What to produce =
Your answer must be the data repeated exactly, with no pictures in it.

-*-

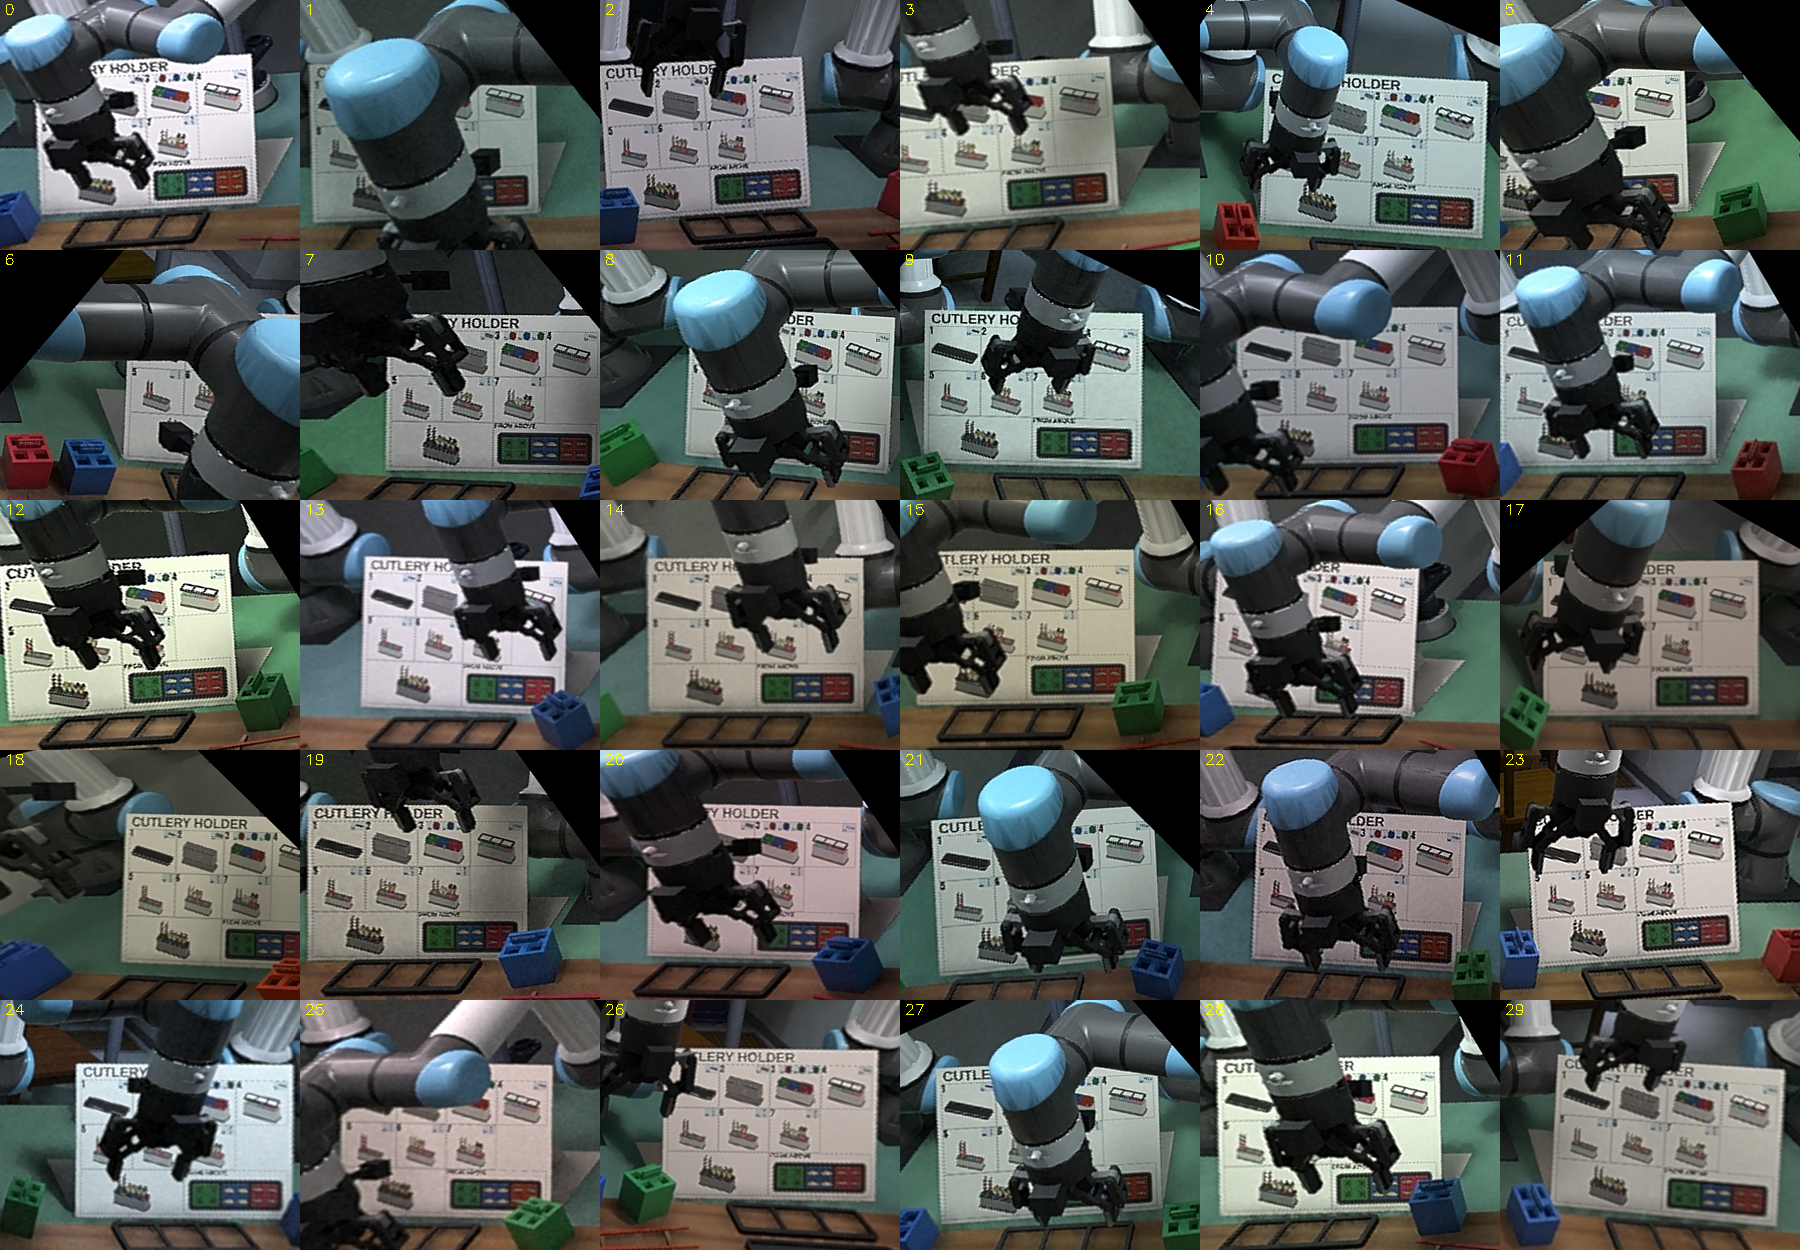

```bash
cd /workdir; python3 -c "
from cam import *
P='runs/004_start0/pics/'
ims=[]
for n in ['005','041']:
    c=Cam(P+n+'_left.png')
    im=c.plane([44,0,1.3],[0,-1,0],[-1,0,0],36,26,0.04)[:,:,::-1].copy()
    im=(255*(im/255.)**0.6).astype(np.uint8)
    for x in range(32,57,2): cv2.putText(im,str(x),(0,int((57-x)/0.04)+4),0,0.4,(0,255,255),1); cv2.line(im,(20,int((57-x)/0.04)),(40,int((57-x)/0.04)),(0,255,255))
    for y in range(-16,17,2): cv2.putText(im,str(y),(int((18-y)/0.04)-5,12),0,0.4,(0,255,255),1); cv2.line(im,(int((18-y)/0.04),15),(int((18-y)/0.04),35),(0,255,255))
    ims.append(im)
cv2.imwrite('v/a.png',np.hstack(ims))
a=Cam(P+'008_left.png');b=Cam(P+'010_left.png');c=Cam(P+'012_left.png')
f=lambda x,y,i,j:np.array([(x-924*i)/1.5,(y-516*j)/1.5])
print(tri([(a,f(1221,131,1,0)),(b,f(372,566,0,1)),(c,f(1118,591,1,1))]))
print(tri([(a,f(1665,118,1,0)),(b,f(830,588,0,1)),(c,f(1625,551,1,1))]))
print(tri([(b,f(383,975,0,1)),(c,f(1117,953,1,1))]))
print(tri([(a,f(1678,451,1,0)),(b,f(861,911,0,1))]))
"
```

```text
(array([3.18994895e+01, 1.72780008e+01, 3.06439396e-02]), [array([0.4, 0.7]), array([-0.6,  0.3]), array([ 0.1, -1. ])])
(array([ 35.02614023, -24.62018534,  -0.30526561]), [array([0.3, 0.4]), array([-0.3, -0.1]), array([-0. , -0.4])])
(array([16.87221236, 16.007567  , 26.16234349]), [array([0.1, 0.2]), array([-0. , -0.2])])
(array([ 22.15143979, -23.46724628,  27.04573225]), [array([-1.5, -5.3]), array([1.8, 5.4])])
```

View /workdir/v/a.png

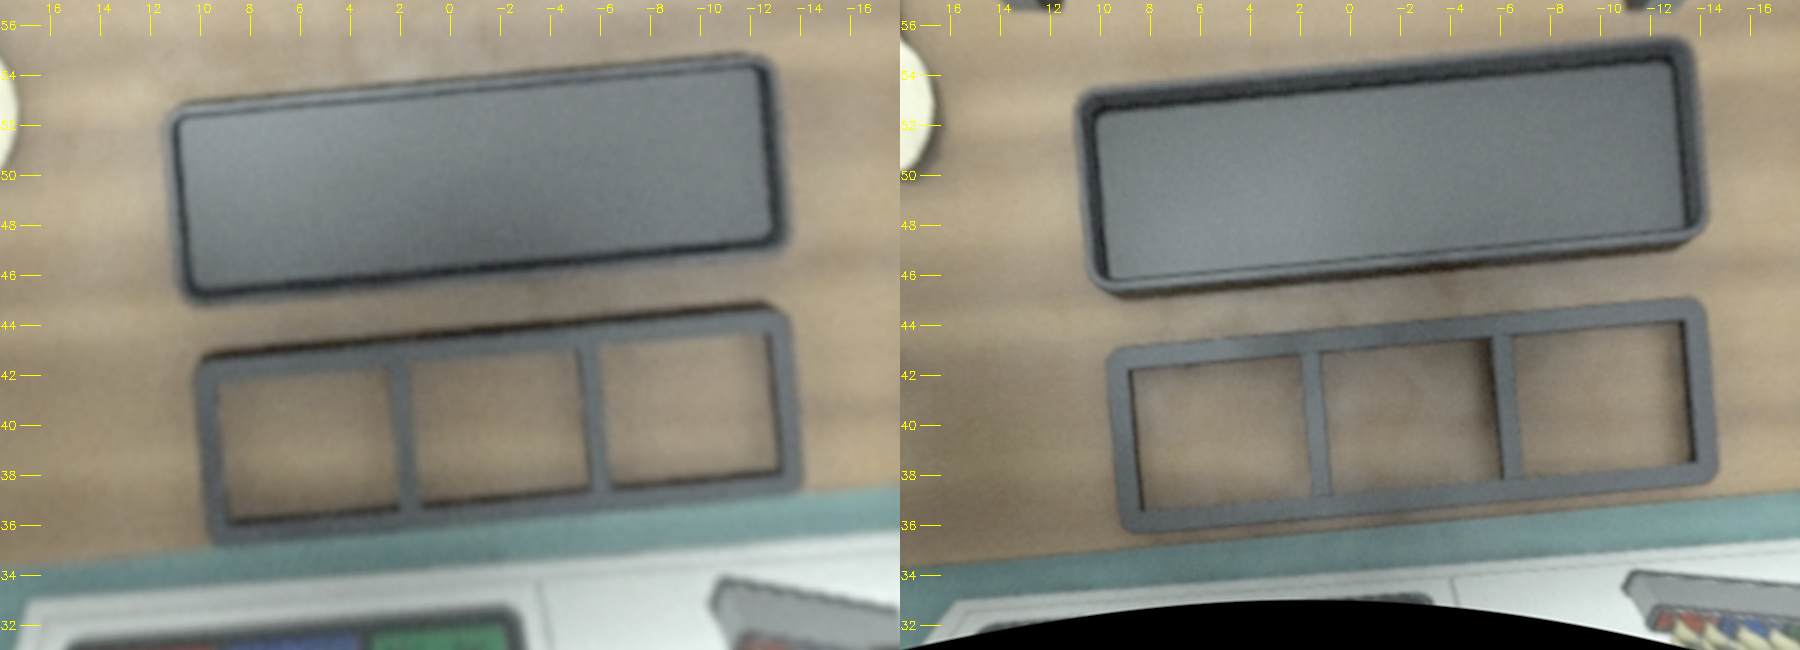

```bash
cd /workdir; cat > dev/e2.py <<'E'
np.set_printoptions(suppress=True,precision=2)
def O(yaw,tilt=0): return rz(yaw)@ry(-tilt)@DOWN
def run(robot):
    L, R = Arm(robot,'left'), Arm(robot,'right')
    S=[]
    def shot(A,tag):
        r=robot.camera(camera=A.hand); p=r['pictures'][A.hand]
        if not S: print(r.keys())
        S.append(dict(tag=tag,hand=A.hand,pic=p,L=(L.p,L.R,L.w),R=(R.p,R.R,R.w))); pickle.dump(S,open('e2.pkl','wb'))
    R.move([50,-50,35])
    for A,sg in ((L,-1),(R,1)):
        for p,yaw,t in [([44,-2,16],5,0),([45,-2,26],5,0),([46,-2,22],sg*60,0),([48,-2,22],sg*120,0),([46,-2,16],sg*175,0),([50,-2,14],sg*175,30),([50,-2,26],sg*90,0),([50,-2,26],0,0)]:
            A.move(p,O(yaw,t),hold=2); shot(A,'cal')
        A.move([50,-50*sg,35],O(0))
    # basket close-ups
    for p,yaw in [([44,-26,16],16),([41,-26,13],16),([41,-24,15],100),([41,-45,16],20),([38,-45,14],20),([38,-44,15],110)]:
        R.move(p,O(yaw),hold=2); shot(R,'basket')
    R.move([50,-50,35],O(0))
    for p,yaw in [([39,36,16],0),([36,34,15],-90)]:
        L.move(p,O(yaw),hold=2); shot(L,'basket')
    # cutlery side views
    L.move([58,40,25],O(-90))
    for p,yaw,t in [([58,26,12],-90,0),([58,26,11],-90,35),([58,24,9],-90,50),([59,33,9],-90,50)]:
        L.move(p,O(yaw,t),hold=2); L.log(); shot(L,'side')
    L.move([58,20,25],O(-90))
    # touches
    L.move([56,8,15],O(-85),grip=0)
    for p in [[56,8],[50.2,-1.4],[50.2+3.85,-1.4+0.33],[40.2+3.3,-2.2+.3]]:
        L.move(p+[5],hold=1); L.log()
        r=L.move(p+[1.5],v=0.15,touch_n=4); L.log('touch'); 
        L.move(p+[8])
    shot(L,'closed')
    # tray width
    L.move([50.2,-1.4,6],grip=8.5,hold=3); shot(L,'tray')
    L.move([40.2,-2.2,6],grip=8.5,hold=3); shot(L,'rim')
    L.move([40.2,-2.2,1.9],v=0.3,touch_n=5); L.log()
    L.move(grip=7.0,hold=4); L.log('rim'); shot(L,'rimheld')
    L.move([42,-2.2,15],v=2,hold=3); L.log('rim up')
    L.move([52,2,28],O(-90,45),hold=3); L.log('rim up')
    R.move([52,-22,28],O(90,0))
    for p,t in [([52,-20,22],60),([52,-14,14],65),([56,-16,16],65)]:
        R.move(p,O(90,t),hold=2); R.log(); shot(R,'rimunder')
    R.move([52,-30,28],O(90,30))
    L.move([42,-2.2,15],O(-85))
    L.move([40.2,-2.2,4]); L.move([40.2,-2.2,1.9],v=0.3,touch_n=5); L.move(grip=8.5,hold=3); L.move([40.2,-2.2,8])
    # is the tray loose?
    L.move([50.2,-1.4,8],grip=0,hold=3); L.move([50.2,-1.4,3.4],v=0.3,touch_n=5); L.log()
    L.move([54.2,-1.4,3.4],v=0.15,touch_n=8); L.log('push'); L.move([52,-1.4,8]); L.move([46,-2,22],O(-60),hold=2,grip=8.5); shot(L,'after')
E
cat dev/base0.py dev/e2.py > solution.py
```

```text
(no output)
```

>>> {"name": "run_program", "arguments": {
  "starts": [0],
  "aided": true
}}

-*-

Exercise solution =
```bash
cd /workdir; python3 -c "
from cam import *
P='runs/004_start0/pics/'
ims=[]
for n in ['005','041']:
    c=Cam(P+n+'_left.png')
    im=c.plane([44,0,1.3],[0,-1,0],[-1,0,0],36,26,0.04)[:,:,::-1].copy()
    im=(255*(im/255.)**0.6).astype(np.uint8)
    for x in range(32,57,2): cv2.putText(im,str(x),(0,int((57-x)/0.04)+4),0,0.4,(0,255,255),1); cv2.line(im,(20,int((57-x)/0.04)),(40,int((57-x)/0.04)),(0,255,255))
    for y in range(-16,17,2): cv2.putText(im,str(y),(int((18-y)/0.04)-5,12),0,0.4,(0,255,255),1); cv2.line(im,(int((18-y)/0.04),15),(int((18-y)/0.04),35),(0,255,255))
    ims.append(im)
cv2.imwrite('v/a.png',np.hstack(ims))
a=Cam(P+'008_left.png');b=Cam(P+'010_left.png');c=Cam(P+'012_left.png')
f=lambda x,y,i,j:np.array([(x-924*i)/1.5,(y-516*j)/1.5])
print(tri([(a,f(1221,131,1,0)),(b,f(372,566,0,1)),(c,f(1118,591,1,1))]))
print(tri([(a,f(1665,118,1,0)),(b,f(830,588,0,1)),(c,f(1625,551,1,1))]))
print(tri([(b,f(383,975,0,1)),(c,f(1117,953,1,1))]))
print(tri([(a,f(1678,451,1,0)),(b,f(861,911,0,1))]))
"
```

```text
(array([3.18994895e+01, 1.72780008e+01, 3.06439396e-02]), [array([0.4, 0.7]), array([-0.6,  0.3]), array([ 0.1, -1. ])])
(array([ 35.02614023, -24.62018534,  -0.30526561]), [array([0.3, 0.4]), array([-0.3, -0.1]), array([-0. , -0.4])])
(array([16.87221236, 16.007567  , 26.16234349]), [array([0.1, 0.2]), array([-0. , -0.2])])
(array([ 22.15143979, -23.46724628,  27.04573225]), [array([-1.5, -5.3]), array([1.8, 5.4])])
```

View /workdir/v/a.png


```bash
cd /workdir; cat > dev/e2.py <<'E'
np.set_printoptions(suppress=True,precision=2)
def O(yaw,tilt=0): return rz(yaw)@ry(-tilt)@DOWN
def run(robot):
    L, R = Arm(robot,'left'), Arm(robot,'right')
    S=[]
    def shot(A,tag):
        r=robot.camera(camera=A.hand); p=r['pictures'][A.hand]
        if not S: print(r.keys())
        S.append(dict(tag=tag,hand=A.hand,pic=p,L=(L.p,L.R,L.w),R=(R.p,R.R,R.w))); pickle.dump(S,open('e2.pkl','wb'))
    R.move([50,-50,35])
    for A,sg in ((L,-1),(R,1)):
        for p,yaw,t in [([44,-2,16],5,0),([45,-2,26],5,0),([46,-2,22],sg*60,0),([48,-2,22],sg*120,0),([46,-2,16],sg*175,0),([50,-2,14],sg*175,30),([50,-2,26],sg*90,0),([50,-2,26],0,0)]:
            A.move(p,O(yaw,t),hold=2); shot(A,'cal')
        A.move([50,-50*sg,35],O(0))
    # basket close-ups
    for p,yaw in [([44,-26,16],16),([41,-26,13],16),([41,-24,15],100),([41,-45,16],20),([38,-45,14],20),([38,-44,15],110)]:
        R.move(p,O(yaw),hold=2); shot(R,'basket')
    R.move([50,-50,35],O(0))
    for p,yaw in [([39,36,16],0),([36,34,15],-90)]:
        L.move(p,O(yaw),hold=2); shot(L,'basket')
    # cutlery side views
    L.move([58,40,25],O(-90))
    for p,yaw,t in [([58,26,12],-90,0),([58,26,11],-90,35),([58,24,9],-90,50),([59,33,9],-90,50)]:
        L.move(p,O(yaw,t),hold=2); L.log(); shot(L,'side')
    L.move([58,20,25],O(-90))
    # touches
    L.move([56,8,15],O(-85),grip=0)
    for p in [[56,8],[50.2,-1.4],[50.2+3.85,-1.4+0.33],[40.2+3.3,-2.2+.3]]:
        L.move(p+[5],hold=1); L.log()
        r=L.move(p+[1.5],v=0.15,touch_n=4); L.log('touch'); 
        L.move(p+[8])
    shot(L,'closed')
    # tray width
    L.move([50.2,-1.4,6],grip=8.5,hold=3); shot(L,'tray')
    L.move([40.2,-2.2,6],grip=8.5,hold=3); shot(L,'rim')
    L.move([40.2,-2.2,1.9],v=0.3,touch_n=5); L.log()
    L.move(grip=7.0,hold=4); L.log('rim'); shot(L,'rimheld')
    L.move([42,-2.2,15],v=2,hold=3); L.log('rim up')
    L.move([52,2,28],O(-90,45),hold=3); L.log('rim up')
    R.move([52,-22,28],O(90,0))
    for p,t in [([52,-20,22],60),([52,-14,14],65),([56,-16,16],65)]:
        R.move(p,O(90,t),hold=2); R.log(); shot(R,'rimunder')
    R.move([52,-30,28],O(90,30))
    L.move([42,-2.2,15],O(-85))
    L.move([40.2,-2.2,4]); L.move([40.2,-2.2,1.9],v=0.3,touch_n=5); L.move(grip=8.5,hold=3); L.move([40.2,-2.2,8])
    # is the tray loose?
    L.move([50.2,-1.4,8],grip=0,hold=3); L.move([50.2,-1.4,3.4],v=0.3,touch_n=5); L.log()
    L.move([54.2,-1.4,3.4],v=0.15,touch_n=8); L.log('push'); L.move([52,-1.4,8]); L.move([46,-2,22],O(-60),hold=2,grip=8.5); shot(L,'after')
E
cat dev/base0.py dev/e2.py > solution.py
```

```text
(no output)
```

>>> {"name": "run_program", "arguments": {
  "starts": [0],
  "aided": true
}}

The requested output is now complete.